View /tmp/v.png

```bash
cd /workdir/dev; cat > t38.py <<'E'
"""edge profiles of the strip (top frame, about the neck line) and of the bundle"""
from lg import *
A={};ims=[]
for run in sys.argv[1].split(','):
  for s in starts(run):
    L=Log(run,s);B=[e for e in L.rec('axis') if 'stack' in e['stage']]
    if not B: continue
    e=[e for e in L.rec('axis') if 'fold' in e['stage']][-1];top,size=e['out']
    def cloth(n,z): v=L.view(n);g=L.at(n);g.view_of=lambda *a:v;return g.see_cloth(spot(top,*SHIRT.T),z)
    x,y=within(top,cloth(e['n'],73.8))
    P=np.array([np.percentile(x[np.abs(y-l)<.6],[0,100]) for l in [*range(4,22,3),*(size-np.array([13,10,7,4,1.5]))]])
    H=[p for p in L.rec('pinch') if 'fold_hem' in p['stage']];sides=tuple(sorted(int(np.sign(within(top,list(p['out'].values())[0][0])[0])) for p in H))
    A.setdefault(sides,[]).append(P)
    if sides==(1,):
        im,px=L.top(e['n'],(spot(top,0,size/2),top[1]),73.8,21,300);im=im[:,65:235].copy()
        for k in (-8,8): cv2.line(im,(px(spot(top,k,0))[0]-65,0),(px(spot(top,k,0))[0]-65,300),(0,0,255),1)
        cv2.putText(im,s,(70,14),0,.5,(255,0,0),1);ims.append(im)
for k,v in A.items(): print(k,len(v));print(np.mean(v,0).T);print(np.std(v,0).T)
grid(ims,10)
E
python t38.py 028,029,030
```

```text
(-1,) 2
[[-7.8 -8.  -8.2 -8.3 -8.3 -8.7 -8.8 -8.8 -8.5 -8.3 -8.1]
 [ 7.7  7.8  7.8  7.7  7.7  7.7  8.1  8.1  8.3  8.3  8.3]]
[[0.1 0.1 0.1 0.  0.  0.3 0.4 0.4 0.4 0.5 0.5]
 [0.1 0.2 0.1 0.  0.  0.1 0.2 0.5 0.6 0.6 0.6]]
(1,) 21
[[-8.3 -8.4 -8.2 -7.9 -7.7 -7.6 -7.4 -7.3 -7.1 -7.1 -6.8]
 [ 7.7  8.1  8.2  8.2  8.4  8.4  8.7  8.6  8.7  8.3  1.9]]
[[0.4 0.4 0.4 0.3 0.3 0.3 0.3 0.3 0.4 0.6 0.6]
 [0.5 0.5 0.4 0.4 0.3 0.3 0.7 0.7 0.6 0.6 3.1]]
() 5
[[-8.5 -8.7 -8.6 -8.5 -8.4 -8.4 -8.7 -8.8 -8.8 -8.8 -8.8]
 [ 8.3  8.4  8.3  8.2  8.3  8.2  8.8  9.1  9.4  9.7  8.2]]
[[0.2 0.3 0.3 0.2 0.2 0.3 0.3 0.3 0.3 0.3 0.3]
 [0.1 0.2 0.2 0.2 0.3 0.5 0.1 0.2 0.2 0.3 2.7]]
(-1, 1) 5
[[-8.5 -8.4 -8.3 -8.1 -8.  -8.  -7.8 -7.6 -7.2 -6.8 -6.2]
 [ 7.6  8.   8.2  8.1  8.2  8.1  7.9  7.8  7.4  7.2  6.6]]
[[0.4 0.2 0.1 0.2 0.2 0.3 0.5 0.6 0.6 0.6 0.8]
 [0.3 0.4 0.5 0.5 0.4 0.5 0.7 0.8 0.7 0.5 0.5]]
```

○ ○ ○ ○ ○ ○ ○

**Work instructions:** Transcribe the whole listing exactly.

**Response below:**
View /tmp/v.png

```bash
cd /workdir/dev; cat > t38.py <<'E'
"""edge profiles of the strip (top frame, about the neck line) and of the bundle"""
from lg import *
A={};ims=[]
for run in sys.argv[1].split(','):
  for s in starts(run):
    L=Log(run,s);B=[e for e in L.rec('axis') if 'stack' in e['stage']]
    if not B: continue
    e=[e for e in L.rec('axis') if 'fold' in e['stage']][-1];top,size=e['out']
    def cloth(n,z): v=L.view(n);g=L.at(n);g.view_of=lambda *a:v;return g.see_cloth(spot(top,*SHIRT.T),z)
    x,y=within(top,cloth(e['n'],73.8))
    P=np.array([np.percentile(x[np.abs(y-l)<.6],[0,100]) for l in [*range(4,22,3),*(size-np.array([13,10,7,4,1.5]))]])
    H=[p for p in L.rec('pinch') if 'fold_hem' in p['stage']];sides=tuple(sorted(int(np.sign(within(top,list(p['out'].values())[0][0])[0])) for p in H))
    A.setdefault(sides,[]).append(P)
    if sides==(1,):
        im,px=L.top(e['n'],(spot(top,0,size/2),top[1]),73.8,21,300);im=im[:,65:235].copy()
        for k in (-8,8): cv2.line(im,(px(spot(top,k,0))[0]-65,0),(px(spot(top,k,0))[0]-65,300),(0,0,255),1)
        cv2.putText(im,s,(70,14),0,.5,(255,0,0),1);ims.append(im)
for k,v in A.items(): print(k,len(v));print(np.mean(v,0).T);print(np.std(v,0).T)
grid(ims,10)
E
python t38.py 028,029,030
```

```text
(-1,) 2
[[-7.8 -8.  -8.2 -8.3 -8.3 -8.7 -8.8 -8.8 -8.5 -8.3 -8.1]
 [ 7.7  7.8  7.8  7.7  7.7  7.7  8.1  8.1  8.3  8.3  8.3]]
[[0.1 0.1 0.1 0.  0.  0.3 0.4 0.4 0.4 0.5 0.5]
 [0.1 0.2 0.1 0.  0.  0.1 0.2 0.5 0.6 0.6 0.6]]
(1,) 21
[[-8.3 -8.4 -8.2 -7.9 -7.7 -7.6 -7.4 -7.3 -7.1 -7.1 -6.8]
 [ 7.7  8.1  8.2  8.2  8.4  8.4  8.7  8.6  8.7  8.3  1.9]]
[[0.4 0.4 0.4 0.3 0.3 0.3 0.3 0.3 0.4 0.6 0.6]
 [0.5 0.5 0.4 0.4 0.3 0.3 0.7 0.7 0.6 0.6 3.1]]
() 5
[[-8.5 -8.7 -8.6 -8.5 -8.4 -8.4 -8.7 -8.8 -8.8 -8.8 -8.8]
 [ 8.3  8.4  8.3  8.2  8.3  8.2  8.8  9.1  9.4  9.7  8.2]]
[[0.2 0.3 0.3 0.2 0.2 0.3 0.3 0.3 0.3 0.3 0.3]
 [0.1 0.2 0.2 0.2 0.3 0.5 0.1 0.2 0.2 0.3 2.7]]
(-1, 1) 5
[[-8.5 -8.4 -8.3 -8.1 -8.  -8.  -7.8 -7.6 -7.2 -6.8 -6.2]
 [ 7.6  8.   8.2  8.1  8.2  8.1  7.9  7.8  7.4  7.2  6.6]]
[[0.4 0.2 0.1 0.2 0.2 0.3 0.5 0.6 0.6 0.6 0.8]
 [0.3 0.4 0.5 0.5 0.4 0.5 0.7 0.8 0.7 0.5 0.5]]
```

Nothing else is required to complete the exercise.